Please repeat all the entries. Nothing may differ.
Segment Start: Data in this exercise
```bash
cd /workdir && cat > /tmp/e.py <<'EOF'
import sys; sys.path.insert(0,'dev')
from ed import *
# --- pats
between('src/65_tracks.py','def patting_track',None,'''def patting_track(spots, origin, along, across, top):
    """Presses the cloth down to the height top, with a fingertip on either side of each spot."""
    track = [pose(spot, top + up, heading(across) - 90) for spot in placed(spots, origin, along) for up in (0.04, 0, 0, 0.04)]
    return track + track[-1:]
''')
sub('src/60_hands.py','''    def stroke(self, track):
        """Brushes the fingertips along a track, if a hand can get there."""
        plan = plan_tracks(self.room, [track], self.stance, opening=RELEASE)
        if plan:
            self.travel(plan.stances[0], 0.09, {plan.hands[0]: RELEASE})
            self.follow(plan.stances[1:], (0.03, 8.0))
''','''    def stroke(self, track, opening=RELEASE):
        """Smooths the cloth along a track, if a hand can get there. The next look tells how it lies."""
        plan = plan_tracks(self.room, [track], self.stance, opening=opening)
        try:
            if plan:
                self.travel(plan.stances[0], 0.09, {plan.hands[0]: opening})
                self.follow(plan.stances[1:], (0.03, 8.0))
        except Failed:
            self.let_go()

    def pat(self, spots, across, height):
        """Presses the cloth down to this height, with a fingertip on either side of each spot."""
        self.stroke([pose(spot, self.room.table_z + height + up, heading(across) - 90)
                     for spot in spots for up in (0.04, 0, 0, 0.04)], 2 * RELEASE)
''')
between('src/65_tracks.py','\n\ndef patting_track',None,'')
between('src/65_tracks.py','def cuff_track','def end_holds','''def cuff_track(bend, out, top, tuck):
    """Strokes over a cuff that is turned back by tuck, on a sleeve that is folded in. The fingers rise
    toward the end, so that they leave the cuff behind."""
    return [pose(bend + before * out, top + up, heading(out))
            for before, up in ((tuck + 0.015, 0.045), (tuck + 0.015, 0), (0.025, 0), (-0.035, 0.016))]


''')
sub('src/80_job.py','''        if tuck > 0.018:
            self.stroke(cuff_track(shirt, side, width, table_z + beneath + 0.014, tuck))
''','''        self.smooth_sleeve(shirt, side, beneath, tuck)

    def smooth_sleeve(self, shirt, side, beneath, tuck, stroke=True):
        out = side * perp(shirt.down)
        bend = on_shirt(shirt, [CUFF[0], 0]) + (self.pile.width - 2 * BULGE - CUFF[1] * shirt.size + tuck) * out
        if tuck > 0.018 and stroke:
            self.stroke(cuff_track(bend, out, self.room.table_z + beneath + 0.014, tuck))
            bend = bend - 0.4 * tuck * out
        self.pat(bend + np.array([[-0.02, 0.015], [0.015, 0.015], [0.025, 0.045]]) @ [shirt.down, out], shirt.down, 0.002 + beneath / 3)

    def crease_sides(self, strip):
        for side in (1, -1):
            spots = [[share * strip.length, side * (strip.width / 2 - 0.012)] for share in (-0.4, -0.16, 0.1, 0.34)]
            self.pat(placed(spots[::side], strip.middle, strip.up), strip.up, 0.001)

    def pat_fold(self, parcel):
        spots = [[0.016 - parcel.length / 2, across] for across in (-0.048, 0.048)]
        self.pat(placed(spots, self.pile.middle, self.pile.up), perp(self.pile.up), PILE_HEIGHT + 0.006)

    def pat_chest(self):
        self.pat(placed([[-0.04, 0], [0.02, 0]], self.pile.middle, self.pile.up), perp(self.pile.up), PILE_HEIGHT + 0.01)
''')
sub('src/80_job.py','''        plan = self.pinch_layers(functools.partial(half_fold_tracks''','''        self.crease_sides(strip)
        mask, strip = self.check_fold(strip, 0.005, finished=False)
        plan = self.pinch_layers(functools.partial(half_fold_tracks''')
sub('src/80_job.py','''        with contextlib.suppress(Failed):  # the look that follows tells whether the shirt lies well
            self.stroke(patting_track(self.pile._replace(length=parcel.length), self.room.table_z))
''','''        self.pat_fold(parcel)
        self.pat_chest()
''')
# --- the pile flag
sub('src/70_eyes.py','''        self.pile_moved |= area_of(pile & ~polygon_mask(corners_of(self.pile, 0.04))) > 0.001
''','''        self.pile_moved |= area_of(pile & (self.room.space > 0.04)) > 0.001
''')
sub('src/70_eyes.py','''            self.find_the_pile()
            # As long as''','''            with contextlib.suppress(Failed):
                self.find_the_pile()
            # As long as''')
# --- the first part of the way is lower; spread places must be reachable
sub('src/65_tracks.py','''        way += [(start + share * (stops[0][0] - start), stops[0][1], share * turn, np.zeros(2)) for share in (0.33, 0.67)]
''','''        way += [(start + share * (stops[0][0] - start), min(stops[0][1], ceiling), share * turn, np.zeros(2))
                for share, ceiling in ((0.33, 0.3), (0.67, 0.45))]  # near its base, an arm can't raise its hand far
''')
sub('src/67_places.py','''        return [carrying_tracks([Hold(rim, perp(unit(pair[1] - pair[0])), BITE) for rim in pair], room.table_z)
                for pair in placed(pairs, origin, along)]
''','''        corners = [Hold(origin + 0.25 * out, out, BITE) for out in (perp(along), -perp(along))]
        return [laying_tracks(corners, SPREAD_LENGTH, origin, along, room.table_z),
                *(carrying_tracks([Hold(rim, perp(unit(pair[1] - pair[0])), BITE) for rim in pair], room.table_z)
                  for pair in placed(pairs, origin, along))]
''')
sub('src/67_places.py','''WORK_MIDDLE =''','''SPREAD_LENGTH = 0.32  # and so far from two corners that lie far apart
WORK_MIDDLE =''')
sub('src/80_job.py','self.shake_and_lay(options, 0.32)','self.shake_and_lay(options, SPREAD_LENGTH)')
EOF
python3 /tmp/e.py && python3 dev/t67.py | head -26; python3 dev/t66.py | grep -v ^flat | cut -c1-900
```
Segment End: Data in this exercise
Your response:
```bash
cd /workdir && cat > /tmp/e.py <<'EOF'
import sys; sys.path.insert(0,'dev')
from ed import *
# --- pats
between('src/65_tracks.py','def patting_track',None,'''def patting_track(spots, origin, along, across, top):
    """Presses the cloth down to the height top, with a fingertip on either side of each spot."""
    track = [pose(spot, top + up, heading(across) - 90) for spot in placed(spots, origin, along) for up in (0.04, 0, 0, 0.04)]
    return track + track[-1:]
''')
sub('src/60_hands.py','''    def stroke(self, track):
        """Brushes the fingertips along a track, if a hand can get there."""
        plan = plan_tracks(self.room, [track], self.stance, opening=RELEASE)
        if plan:
            self.travel(plan.stances[0], 0.09, {plan.hands[0]: RELEASE})
            self.follow(plan.stances[1:], (0.03, 8.0))
''','''    def stroke(self, track, opening=RELEASE):
        """Smooths the cloth along a track, if a hand can get there. The next look tells how it lies."""
        plan = plan_tracks(self.room, [track], self.stance, opening=opening)
        try:
            if plan:
                self.travel(plan.stances[0], 0.09, {plan.hands[0]: opening})
                self.follow(plan.stances[1:], (0.03, 8.0))
        except Failed:
            self.let_go()

    def pat(self, spots, across, height):
        """Presses the cloth down to this height, with a fingertip on either side of each spot."""
        self.stroke([pose(spot, self.room.table_z + height + up, heading(across) - 90)
                     for spot in spots for up in (0.04, 0, 0, 0.04)], 2 * RELEASE)
''')
between('src/65_tracks.py','\n\ndef patting_track',None,'')
between('src/65_tracks.py','def cuff_track','def end_holds','''def cuff_track(bend, out, top, tuck):
    """Strokes over a cuff that is turned back by tuck, on a sleeve that is folded in. The fingers rise
    toward the end, so that they leave the cuff behind."""
    return [pose(bend + before * out, top + up, heading(out))
            for before, up in ((tuck + 0.015, 0.045), (tuck + 0.015, 0), (0.025, 0), (-0.035, 0.016))]


''')
sub('src/80_job.py','''        if tuck > 0.018:
            self.stroke(cuff_track(shirt, side, width, table_z + beneath + 0.014, tuck))
''','''        self.smooth_sleeve(shirt, side, beneath, tuck)

    def smooth_sleeve(self, shirt, side, beneath, tuck, stroke=True):
        out = side * perp(shirt.down)
        bend = on_shirt(shirt, [CUFF[0], 0]) + (self.pile.width - 2 * BULGE - CUFF[1] * shirt.size + tuck) * out
        if tuck > 0.018 and stroke:
            self.stroke(cuff_track(bend, out, self.room.table_z + beneath + 0.014, tuck))
            bend = bend - 0.4 * tuck * out
        self.pat(bend + np.array([[-0.02, 0.015], [0.015, 0.015], [0.025, 0.045]]) @ [shirt.down, out], shirt.down, 0.002 + beneath / 3)

    def crease_sides(self, strip):
        for side in (1, -1):
            spots = [[share * strip.length, side * (strip.width / 2 - 0.012)] for share in (-0.4, -0.16, 0.1, 0.34)]
            self.pat(placed(spots[::side], strip.middle, strip.up), strip.up, 0.001)

    def pat_fold(self, parcel):
        spots = [[0.016 - parcel.length / 2, across] for across in (-0.048, 0.048)]
        self.pat(placed(spots, self.pile.middle, self.pile.up), perp(self.pile.up), PILE_HEIGHT + 0.006)

    def pat_chest(self):
        self.pat(placed([[-0.04, 0], [0.02, 0]], self.pile.middle, self.pile.up), perp(self.pile.up), PILE_HEIGHT + 0.01)
''')
sub('src/80_job.py','''        plan = self.pinch_layers(functools.partial(half_fold_tracks''','''        self.crease_sides(strip)
        mask, strip = self.check_fold(strip, 0.005, finished=False)
        plan = self.pinch_layers(functools.partial(half_fold_tracks''')
sub('src/80_job.py','''        with contextlib.suppress(Failed):  # the look that follows tells whether the shirt lies well
            self.stroke(patting_track(self.pile._replace(length=parcel.length), self.room.table_z))
''','''        self.pat_fold(parcel)
        self.pat_chest()
''')
# --- the pile flag
sub('src/70_eyes.py','''        self.pile_moved |= area_of(pile & ~polygon_mask(corners_of(self.pile, 0.04))) > 0.001
''','''        self.pile_moved |= area_of(pile & (self.room.space > 0.04)) > 0.001
''')
sub('src/70_eyes.py','''            self.find_the_pile()
            # As long as''','''            with contextlib.suppress(Failed):
                self.find_the_pile()
            # As long as''')
# --- the first part of the way is lower; spread places must be reachable
sub('src/65_tracks.py','''        way += [(start + share * (stops[0][0] - start), stops[0][1], share * turn, np.zeros(2)) for share in (0.33, 0.67)]
''','''        way += [(start + share * (stops[0][0] - start), min(stops[0][1], ceiling), share * turn, np.zeros(2))
                for share, ceiling in ((0.33, 0.3), (0.67, 0.45))]  # near its base, an arm can't raise its hand far
''')
sub('src/67_places.py','''        return [carrying_tracks([Hold(rim, perp(unit(pair[1] - pair[0])), BITE) for rim in pair], room.table_z)
                for pair in placed(pairs, origin, along)]
''','''        corners = [Hold(origin + 0.25 * out, out, BITE) for out in (perp(along), -perp(along))]
        return [laying_tracks(corners, SPREAD_LENGTH, origin, along, room.table_z),
                *(carrying_tracks([Hold(rim, perp(unit(pair[1] - pair[0])), BITE) for rim in pair], room.table_z)
                  for pair in placed(pairs, origin, along))]
''')
sub('src/67_places.py','''WORK_MIDDLE =''','''SPREAD_LENGTH = 0.32  # and so far from two corners that lie far apart
WORK_MIDDLE =''')
sub('src/80_job.py','self.shake_and_lay(options, 0.32)','self.shake_and_lay(options, SPREAD_LENGTH)')
EOF
python3 /tmp/e.py && python3 dev/t67.py | head -26; python3 dev/t66.py | grep -v ^flat | cut -c1-900
```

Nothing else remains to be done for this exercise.